When he was planning the next step in his education, he saw an MSU flier in a friend’s dorm room. An uncle of his lived in Arlington, Texas, so he knew MSU was where he needed to be.

He took an assortment of odd jobs. He laid carpet. He worked for Golden Corral. He was a bus driver for the Wichita Falls ISD.

Still, there were times Obeng didn’t have enough money to eat.

“Everything was pretty hard in those days. It was really tough trying to put together $2.99 to get Cici’s Pizza,” he said with a laugh.

He remembers also not having money for textbooks.

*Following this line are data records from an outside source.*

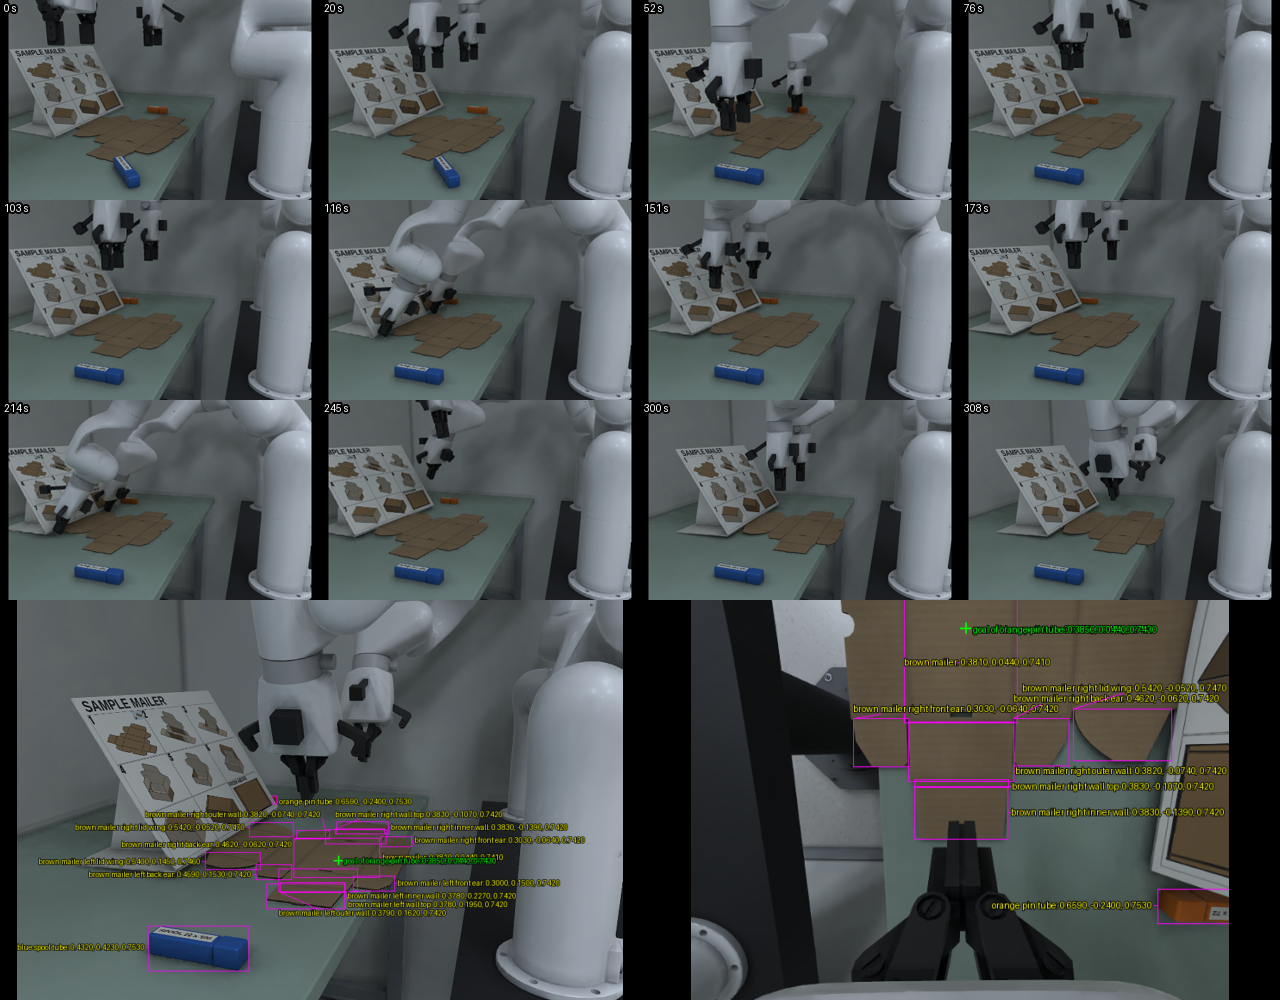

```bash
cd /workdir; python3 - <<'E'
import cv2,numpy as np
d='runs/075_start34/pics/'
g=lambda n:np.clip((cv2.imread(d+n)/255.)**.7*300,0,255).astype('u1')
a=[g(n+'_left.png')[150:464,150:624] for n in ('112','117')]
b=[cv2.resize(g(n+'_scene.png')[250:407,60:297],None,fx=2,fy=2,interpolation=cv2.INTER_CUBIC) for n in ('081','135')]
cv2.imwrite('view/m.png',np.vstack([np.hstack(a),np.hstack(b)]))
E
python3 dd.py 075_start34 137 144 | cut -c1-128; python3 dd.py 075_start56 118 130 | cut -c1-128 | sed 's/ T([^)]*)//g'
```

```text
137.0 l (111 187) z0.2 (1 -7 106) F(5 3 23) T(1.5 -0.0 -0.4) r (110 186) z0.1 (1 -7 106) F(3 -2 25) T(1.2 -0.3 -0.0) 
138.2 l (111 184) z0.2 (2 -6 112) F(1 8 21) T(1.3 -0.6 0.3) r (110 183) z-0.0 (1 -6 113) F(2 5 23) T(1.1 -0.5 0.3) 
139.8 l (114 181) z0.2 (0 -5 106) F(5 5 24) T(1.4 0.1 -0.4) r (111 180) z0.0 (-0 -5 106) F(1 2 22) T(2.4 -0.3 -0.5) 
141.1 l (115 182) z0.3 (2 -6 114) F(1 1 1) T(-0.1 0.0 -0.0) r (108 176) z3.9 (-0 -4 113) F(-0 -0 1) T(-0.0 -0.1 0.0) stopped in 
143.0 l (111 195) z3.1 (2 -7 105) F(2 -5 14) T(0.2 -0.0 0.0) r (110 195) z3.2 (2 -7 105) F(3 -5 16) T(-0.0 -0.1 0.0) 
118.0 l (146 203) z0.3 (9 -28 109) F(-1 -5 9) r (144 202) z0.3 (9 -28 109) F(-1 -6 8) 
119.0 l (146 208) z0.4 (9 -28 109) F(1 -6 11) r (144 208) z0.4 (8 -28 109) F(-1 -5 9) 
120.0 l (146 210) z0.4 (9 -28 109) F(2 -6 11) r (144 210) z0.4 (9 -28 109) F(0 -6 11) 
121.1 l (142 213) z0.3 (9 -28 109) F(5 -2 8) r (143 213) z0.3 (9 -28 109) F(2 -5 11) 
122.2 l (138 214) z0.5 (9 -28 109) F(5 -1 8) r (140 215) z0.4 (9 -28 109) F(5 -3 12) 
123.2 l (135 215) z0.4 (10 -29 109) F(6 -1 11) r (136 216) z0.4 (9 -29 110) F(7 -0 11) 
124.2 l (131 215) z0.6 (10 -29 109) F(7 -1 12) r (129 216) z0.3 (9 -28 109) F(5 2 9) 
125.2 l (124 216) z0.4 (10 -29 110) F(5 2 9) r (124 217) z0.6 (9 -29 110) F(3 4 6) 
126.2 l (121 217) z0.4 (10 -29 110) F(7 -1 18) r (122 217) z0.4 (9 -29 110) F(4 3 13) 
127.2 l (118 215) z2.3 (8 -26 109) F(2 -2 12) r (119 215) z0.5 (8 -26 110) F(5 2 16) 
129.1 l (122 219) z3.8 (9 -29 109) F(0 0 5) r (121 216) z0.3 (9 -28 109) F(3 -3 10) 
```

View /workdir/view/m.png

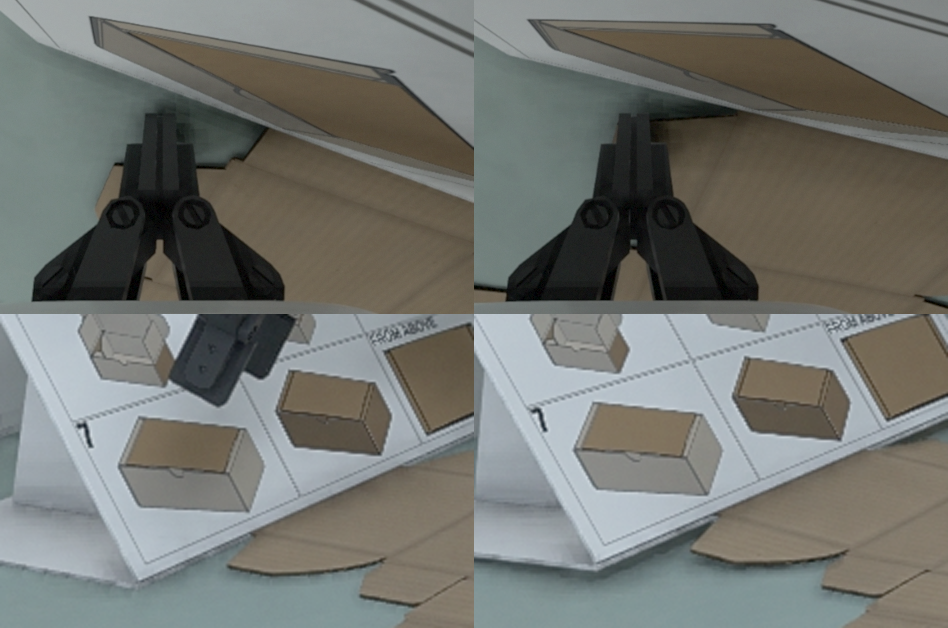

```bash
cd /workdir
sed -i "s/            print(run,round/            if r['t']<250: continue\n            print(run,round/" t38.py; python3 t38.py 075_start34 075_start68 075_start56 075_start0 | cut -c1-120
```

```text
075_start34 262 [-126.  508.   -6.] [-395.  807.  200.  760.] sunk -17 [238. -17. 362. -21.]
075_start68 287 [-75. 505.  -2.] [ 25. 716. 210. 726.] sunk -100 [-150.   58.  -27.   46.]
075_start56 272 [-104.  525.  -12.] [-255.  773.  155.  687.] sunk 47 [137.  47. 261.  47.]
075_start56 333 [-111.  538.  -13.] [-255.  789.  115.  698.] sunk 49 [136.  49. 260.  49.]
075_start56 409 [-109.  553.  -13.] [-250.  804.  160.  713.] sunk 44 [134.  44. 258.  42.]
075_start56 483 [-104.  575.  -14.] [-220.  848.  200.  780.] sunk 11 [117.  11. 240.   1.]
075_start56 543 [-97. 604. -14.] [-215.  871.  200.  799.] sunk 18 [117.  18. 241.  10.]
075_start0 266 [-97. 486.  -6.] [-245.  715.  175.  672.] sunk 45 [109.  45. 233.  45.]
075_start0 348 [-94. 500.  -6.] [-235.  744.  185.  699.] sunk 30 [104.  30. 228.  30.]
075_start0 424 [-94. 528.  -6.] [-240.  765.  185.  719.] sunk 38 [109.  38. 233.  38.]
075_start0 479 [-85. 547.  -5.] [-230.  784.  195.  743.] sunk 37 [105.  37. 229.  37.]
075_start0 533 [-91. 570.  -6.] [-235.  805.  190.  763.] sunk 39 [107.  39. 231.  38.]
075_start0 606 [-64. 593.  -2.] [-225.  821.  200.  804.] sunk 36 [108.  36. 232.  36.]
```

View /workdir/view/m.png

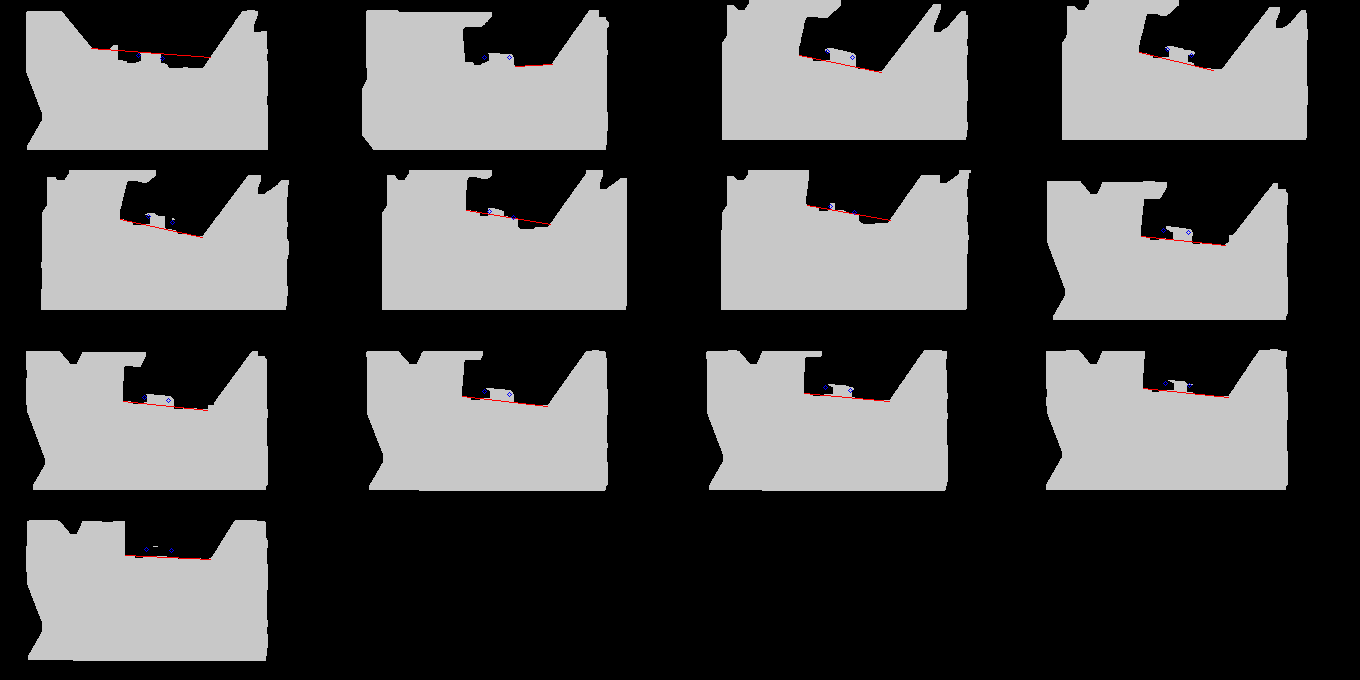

He would borrow books and has a place in his heart for a fellow student, Michael Pebworth: “He bought me my first textbook … and for another student to do that was amazing,” Obeng said of the $50 textbook.

Another friend would pick him up and take him to church on Sundays and to MSU games.

“He would take me to the Chinese buffet, so those were very good moments,” Obeng said.

He worked his way to being a residence assistant, a position that came with room and board — and that took away some of his worries.

Obeng graduated cum laude from MSU in 1997 with a bachelor of science degree in chemistry, then received his medical degree from the University of Texas Medical Branch in Galveston with postgraduate work in plastic and reconstructive surgery at the UT Medical Branch John Sealy Hospitals for Children.

That’s when he set his sights on Harvard.

Again, he was discouraged. He couldn’t reach that high, people told him. But Obeng ended up earning a fellowship to Harvard Medical School and now is a plastic surgeon in Beverly Hills with his own private practice, called MIKO. He also is on staff at Cedars-Sinai Hospital in Los Angeles.

While his Beverly Hills businesses aims to give patients their “dream self” through face procedures and various body procedures, Obeng’s nonprofit gives other patients, many of them from developing countries, the chance of realizing a different kind of dream. These patients simply don’t want to be ostracized because of a deformity.

Remembering Operation Smile, Obeng formed the nonprofit RESTORE Worldwide, a foundation that provides reconstructive surgery to victims of abuse and those born with congenital defects. Obeng has traveled back home to Ghana, where some attribute those deformities to witchcraft, and he and volunteer teams have visited Guatemala, too.

When he arrives back in Wichita Falls, he said he hopes to find Michael Pebworth, the student who bought him his first textbook, and he wants to reconnect with that MSU friend who would take him to the Chinese buffet.

He remembers MSU as the place that encouraged his dreams: “I won’t forget where it all started.”